Planning food can be tough. But I think most of us get meals….it’s the healthy snacks that are so tricky! Unfortunately most conveniently packaged store-bought snacks are highly refined with preservatives, added sugar and less than ideal (and sometimes even unpronounceable) ingredients. But finding good, healthy, kid (and adult) approved snacks to make can be a challenge as well. I mean have you ever had to come up with, say, 100 really tasty, healthy Paleo snacks? And, then, get these snacks sampled and approved by friends, neighbors and even the pickiest of eaters? You see where I am going with this, right? 🙂
I am really excited and proud to announce Super Paleo Snacks, a book I have been working very hard on for the past nine months.
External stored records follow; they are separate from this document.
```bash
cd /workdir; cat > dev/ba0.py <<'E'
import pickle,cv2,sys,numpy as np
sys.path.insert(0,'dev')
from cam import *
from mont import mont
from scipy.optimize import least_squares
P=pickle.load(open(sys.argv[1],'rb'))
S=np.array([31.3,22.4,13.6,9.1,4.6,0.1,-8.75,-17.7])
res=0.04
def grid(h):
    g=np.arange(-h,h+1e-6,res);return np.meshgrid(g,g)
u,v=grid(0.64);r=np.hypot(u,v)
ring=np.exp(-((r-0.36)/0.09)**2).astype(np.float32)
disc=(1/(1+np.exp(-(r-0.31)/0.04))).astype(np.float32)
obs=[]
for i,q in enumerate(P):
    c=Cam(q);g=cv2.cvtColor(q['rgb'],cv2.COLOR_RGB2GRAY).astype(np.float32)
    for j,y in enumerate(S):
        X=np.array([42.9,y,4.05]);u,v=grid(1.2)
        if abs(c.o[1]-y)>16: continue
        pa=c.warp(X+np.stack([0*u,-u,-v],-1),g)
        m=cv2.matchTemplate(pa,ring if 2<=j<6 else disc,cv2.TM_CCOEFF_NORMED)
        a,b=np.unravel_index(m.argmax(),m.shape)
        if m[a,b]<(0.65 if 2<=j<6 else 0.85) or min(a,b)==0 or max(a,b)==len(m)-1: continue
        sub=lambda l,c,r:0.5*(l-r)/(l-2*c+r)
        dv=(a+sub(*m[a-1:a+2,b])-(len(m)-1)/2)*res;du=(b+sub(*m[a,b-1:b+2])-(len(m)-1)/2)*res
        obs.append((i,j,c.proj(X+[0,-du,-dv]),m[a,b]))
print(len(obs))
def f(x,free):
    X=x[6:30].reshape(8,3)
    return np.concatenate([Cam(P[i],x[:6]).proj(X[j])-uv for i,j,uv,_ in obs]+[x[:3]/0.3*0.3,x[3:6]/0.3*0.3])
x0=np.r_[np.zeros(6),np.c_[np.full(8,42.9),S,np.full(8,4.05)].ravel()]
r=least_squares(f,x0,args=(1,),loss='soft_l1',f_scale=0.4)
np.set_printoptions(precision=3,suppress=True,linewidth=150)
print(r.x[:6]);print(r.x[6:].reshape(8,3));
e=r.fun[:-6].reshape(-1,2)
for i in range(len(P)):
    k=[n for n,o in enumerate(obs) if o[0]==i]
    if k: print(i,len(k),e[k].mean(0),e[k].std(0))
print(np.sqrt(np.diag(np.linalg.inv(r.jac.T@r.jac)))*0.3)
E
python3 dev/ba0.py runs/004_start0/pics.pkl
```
And, as of today, it is now available through Amazon, Barnes & Noble, Indie Bound, Indigo, and Bookish!
Here are a few pictures of some of the snacks that will be in the book!! What’s so fun about these recipes is that while you will see something like “brownies” in the snack book, you will learn that brownies (like some other snacks) don’t have to be just for desserts or special occasions. Brownie CAN be a great snack, low in sugar, high in healthy fats and protein!
Food has a purpose, especially snacks, and if we eat the right foods, it can help us to focus & concentrate, have balanced energy, and keep us full until the next meal. All of my recipes are gluten free, most are low glycemic (so we’ll have sustained energy and won’t get hungry too soon after), many are nut-free (even excluding the nut free section) and most take under 15 minutes to prepare! The chapters are broken out into different times of the day so you can use the right snacks to your benefit. The chapters include snacks for:
- At Home
- At Work/School
- On-the-Road (For commuting, carpool or road trips)
- Nut Free
- Sweet Treats
I will share some of the snack recipes this fall but for today, I wanted to share a new snack that my daughter loves. She said “instead of granola bars they are granola balls”. To be honest, my son isn’t a huge fan of this snack (he “likes them but doesn’t love them”), but Alice, who can be picky about snacks, absolutely loves them. I don’t usually eat oats but I tried them and think they are really good, too! They’re so easy to make and perfect for a on-the -go snack like a road trip for Labor Day.
Okay before you look at the ingredients and scoff at the Coconut Nectar 🙂 , please, give it a chance.
You can get it at Whole Foods, Amazon or Vitacost for about $7, the same price as honey and even less than maple. I love this stuff! It is fabulous not only because it’s one of the only liquid sweeteners that is low glycemic and low in fructose (as opposted to agave nectar that has more fructose than HFCS – high fructose corn syrup) but it also has 17 amino acids and it is loaded with nutrients like Vitamins B and C. It’s worth a try! While it doesn’t necessarily smell sweet when you open the bottle, it makes any snack taste amazing!
- 1 cup gluten free quick cook oats (we use Bob's Red Mill Quick Cooking)
- 1/4 cup almond or peanut butter
- 1/4 cup coconut nectar (or maple or honey)
- 2 tbsp unsweetened shredded coconut
- 2 tbsp coconut palm sugar (may not need if you use maple or honey)
- 1/4 cup dark chocolate chips
- 2 tbsp chia seeds
- 2 tbsp slivered almonds
- 1/4 tsp sea salt
- In a large bowl, mix the dry ingredients together. Then add the coconut nectar (or maple or honey) and peanut butter and combine everything together. As your hands get messy, it gets harder to roll into balls. Once you've mixed it, wash my hands off and stick the bowl in the fridge for about 10-15 minutes. Then, start to use both hands to roll into golf ball sized snacks and set aside or enjoy immediately. If they feel a little dry or crumbly at all, just add some extra nectar and nut butter. Stores well in the fridge for about 5- 7 days.